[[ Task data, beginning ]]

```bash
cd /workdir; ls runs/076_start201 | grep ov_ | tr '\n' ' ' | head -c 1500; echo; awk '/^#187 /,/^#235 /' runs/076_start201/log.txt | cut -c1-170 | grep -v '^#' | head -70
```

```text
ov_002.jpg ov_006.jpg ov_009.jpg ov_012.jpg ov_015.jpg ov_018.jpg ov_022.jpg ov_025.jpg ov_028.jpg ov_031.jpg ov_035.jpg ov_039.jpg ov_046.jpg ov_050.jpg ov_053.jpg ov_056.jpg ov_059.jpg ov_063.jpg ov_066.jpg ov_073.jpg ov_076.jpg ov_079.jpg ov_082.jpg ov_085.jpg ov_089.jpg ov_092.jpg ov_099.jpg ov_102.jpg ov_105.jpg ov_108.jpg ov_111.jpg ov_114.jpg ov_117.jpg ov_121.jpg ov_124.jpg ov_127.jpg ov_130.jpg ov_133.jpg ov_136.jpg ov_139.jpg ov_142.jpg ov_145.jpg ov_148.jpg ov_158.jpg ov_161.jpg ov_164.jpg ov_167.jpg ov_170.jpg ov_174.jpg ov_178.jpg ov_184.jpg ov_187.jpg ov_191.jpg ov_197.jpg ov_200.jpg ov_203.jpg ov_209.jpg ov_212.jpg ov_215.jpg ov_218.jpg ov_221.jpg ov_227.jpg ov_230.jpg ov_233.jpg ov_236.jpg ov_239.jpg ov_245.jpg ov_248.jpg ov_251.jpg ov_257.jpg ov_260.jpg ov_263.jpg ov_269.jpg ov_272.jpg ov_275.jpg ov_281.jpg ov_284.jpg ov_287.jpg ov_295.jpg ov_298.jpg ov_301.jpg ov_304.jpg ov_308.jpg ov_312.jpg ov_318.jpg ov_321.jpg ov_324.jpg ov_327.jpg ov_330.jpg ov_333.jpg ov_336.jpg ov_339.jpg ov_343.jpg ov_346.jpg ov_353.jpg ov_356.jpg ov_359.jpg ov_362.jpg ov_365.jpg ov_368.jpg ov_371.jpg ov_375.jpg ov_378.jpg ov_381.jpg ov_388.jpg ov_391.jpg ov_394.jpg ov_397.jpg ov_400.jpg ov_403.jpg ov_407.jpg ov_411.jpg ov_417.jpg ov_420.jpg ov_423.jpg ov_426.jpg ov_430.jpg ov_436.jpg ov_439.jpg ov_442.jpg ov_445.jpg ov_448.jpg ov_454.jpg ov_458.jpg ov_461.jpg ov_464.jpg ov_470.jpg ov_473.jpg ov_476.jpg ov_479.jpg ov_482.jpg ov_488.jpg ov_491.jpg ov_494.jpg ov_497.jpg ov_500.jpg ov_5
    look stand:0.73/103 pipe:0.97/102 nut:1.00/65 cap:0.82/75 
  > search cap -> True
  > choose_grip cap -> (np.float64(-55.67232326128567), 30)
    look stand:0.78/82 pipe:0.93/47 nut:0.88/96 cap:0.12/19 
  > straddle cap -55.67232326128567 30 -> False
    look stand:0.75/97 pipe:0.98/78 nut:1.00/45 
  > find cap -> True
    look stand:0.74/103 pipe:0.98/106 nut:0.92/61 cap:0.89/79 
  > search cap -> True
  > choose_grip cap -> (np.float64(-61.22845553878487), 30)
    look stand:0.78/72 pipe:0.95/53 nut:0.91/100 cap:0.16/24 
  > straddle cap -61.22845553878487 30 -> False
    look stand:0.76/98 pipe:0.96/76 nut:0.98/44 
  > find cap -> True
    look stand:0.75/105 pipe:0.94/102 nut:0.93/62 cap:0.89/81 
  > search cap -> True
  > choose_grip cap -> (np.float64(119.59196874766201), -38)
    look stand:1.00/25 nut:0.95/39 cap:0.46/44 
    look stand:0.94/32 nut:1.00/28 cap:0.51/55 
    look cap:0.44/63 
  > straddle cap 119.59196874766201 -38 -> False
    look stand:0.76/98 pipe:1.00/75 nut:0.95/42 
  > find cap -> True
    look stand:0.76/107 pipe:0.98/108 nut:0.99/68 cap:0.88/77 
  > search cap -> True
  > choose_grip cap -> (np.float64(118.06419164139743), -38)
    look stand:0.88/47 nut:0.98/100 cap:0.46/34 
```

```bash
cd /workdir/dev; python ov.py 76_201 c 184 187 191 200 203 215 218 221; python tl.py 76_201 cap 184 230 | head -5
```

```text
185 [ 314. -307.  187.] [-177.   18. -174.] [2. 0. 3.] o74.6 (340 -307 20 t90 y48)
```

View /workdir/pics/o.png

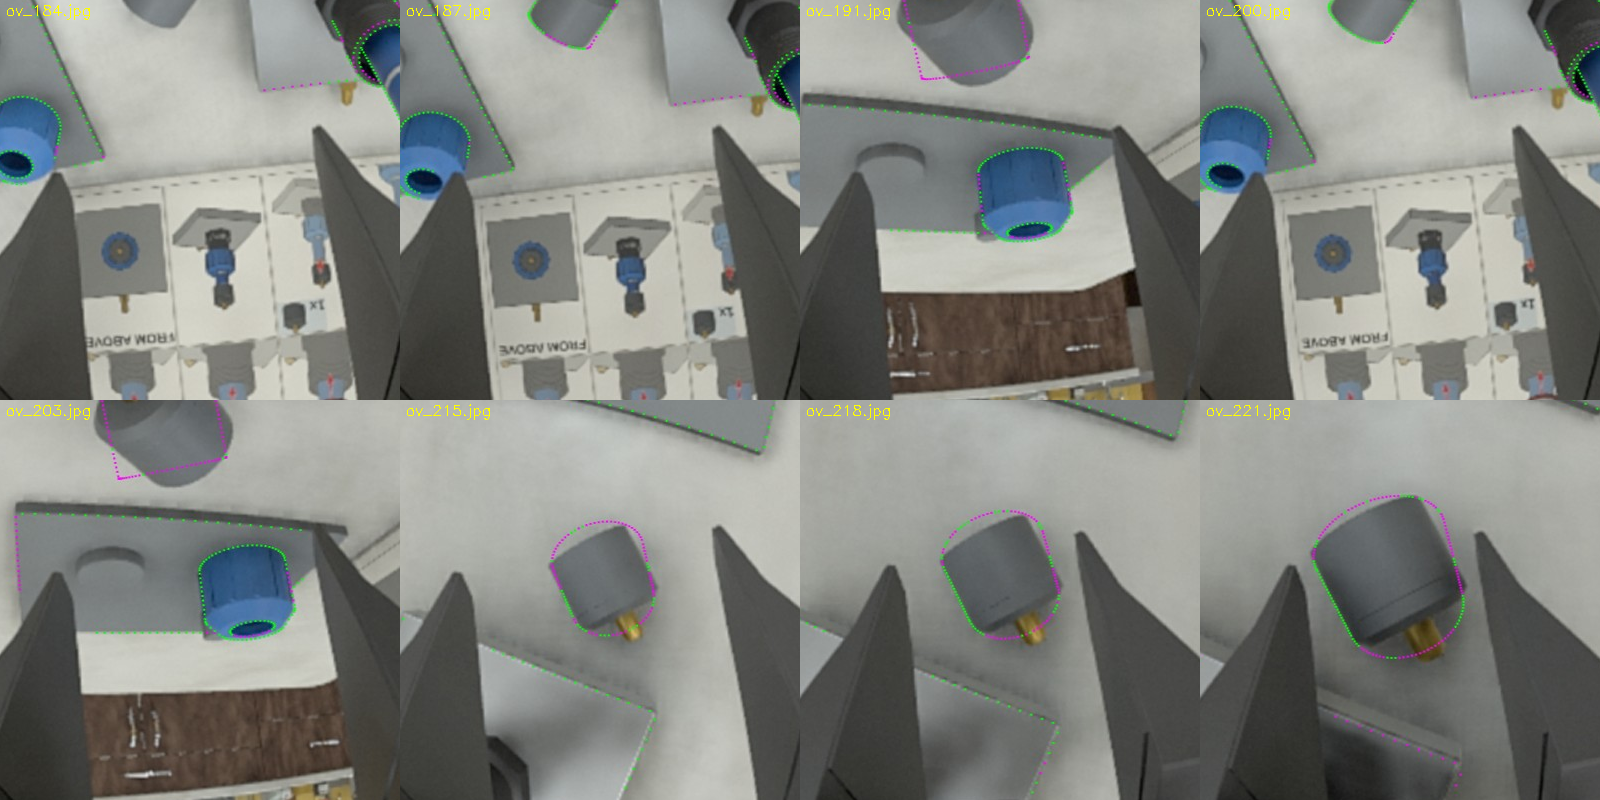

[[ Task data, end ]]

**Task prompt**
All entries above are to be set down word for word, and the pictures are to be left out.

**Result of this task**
```bash
cd /workdir; ls runs/076_start201 | grep ov_ | tr '\n' ' ' | head -c 1500; echo; awk '/^#187 /,/^#235 /' runs/076_start201/log.txt | cut -c1-170 | grep -v '^#' | head -70
```

```text
ov_002.jpg ov_006.jpg ov_009.jpg ov_012.jpg ov_015.jpg ov_018.jpg ov_022.jpg ov_025.jpg ov_028.jpg ov_031.jpg ov_035.jpg ov_039.jpg ov_046.jpg ov_050.jpg ov_053.jpg ov_056.jpg ov_059.jpg ov_063.jpg ov_066.jpg ov_073.jpg ov_076.jpg ov_079.jpg ov_082.jpg ov_085.jpg ov_089.jpg ov_092.jpg ov_099.jpg ov_102.jpg ov_105.jpg ov_108.jpg ov_111.jpg ov_114.jpg ov_117.jpg ov_121.jpg ov_124.jpg ov_127.jpg ov_130.jpg ov_133.jpg ov_136.jpg ov_139.jpg ov_142.jpg ov_145.jpg ov_148.jpg ov_158.jpg ov_161.jpg ov_164.jpg ov_167.jpg ov_170.jpg ov_174.jpg ov_178.jpg ov_184.jpg ov_187.jpg ov_191.jpg ov_197.jpg ov_200.jpg ov_203.jpg ov_209.jpg ov_212.jpg ov_215.jpg ov_218.jpg ov_221.jpg ov_227.jpg ov_230.jpg ov_233.jpg ov_236.jpg ov_239.jpg ov_245.jpg ov_248.jpg ov_251.jpg ov_257.jpg ov_260.jpg ov_263.jpg ov_269.jpg ov_272.jpg ov_275.jpg ov_281.jpg ov_284.jpg ov_287.jpg ov_295.jpg ov_298.jpg ov_301.jpg ov_304.jpg ov_308.jpg ov_312.jpg ov_318.jpg ov_321.jpg ov_324.jpg ov_327.jpg ov_330.jpg ov_333.jpg ov_336.jpg ov_339.jpg ov_343.jpg ov_346.jpg ov_353.jpg ov_356.jpg ov_359.jpg ov_362.jpg ov_365.jpg ov_368.jpg ov_371.jpg ov_375.jpg ov_378.jpg ov_381.jpg ov_388.jpg ov_391.jpg ov_394.jpg ov_397.jpg ov_400.jpg ov_403.jpg ov_407.jpg ov_411.jpg ov_417.jpg ov_420.jpg ov_423.jpg ov_426.jpg ov_430.jpg ov_436.jpg ov_439.jpg ov_442.jpg ov_445.jpg ov_448.jpg ov_454.jpg ov_458.jpg ov_461.jpg ov_464.jpg ov_470.jpg ov_473.jpg ov_476.jpg ov_479.jpg ov_482.jpg ov_488.jpg ov_491.jpg ov_494.jpg ov_497.jpg ov_500.jpg ov_5
    look stand:0.73/103 pipe:0.97/102 nut:1.00/65 cap:0.82/75 
  > search cap -> True
  > choose_grip cap -> (np.float64(-55.67232326128567), 30)
    look stand:0.78/82 pipe:0.93/47 nut:0.88/96 cap:0.12/19 
  > straddle cap -55.67232326128567 30 -> False
    look stand:0.75/97 pipe:0.98/78 nut:1.00/45 
  > find cap -> True
    look stand:0.74/103 pipe:0.98/106 nut:0.92/61 cap:0.89/79 
  > search cap -> True
  > choose_grip cap -> (np.float64(-61.22845553878487), 30)
    look stand:0.78/72 pipe:0.95/53 nut:0.91/100 cap:0.16/24 
  > straddle cap -61.22845553878487 30 -> False
    look stand:0.76/98 pipe:0.96/76 nut:0.98/44 
  > find cap -> True
    look stand:0.75/105 pipe:0.94/102 nut:0.93/62 cap:0.89/81 
  > search cap -> True
  > choose_grip cap -> (np.float64(119.59196874766201), -38)
    look stand:1.00/25 nut:0.95/39 cap:0.46/44 
    look stand:0.94/32 nut:1.00/28 cap:0.51/55 
    look cap:0.44/63 
  > straddle cap 119.59196874766201 -38 -> False
    look stand:0.76/98 pipe:1.00/75 nut:0.95/42 
  > find cap -> True
    look stand:0.76/107 pipe:0.98/108 nut:0.99/68 cap:0.88/77 
  > search cap -> True
  > choose_grip cap -> (np.float64(118.06419164139743), -38)
    look stand:0.88/47 nut:0.98/100 cap:0.46/34 
```

```bash
cd /workdir/dev; python ov.py 76_201 c 184 187 191 200 203 215 218 221; python tl.py 76_201 cap 184 230 | head -5
```

```text
185 [ 314. -307.  187.] [-177.   18. -174.] [2. 0. 3.] o74.6 (340 -307 20 t90 y48)
```

View /workdir/pics/o.png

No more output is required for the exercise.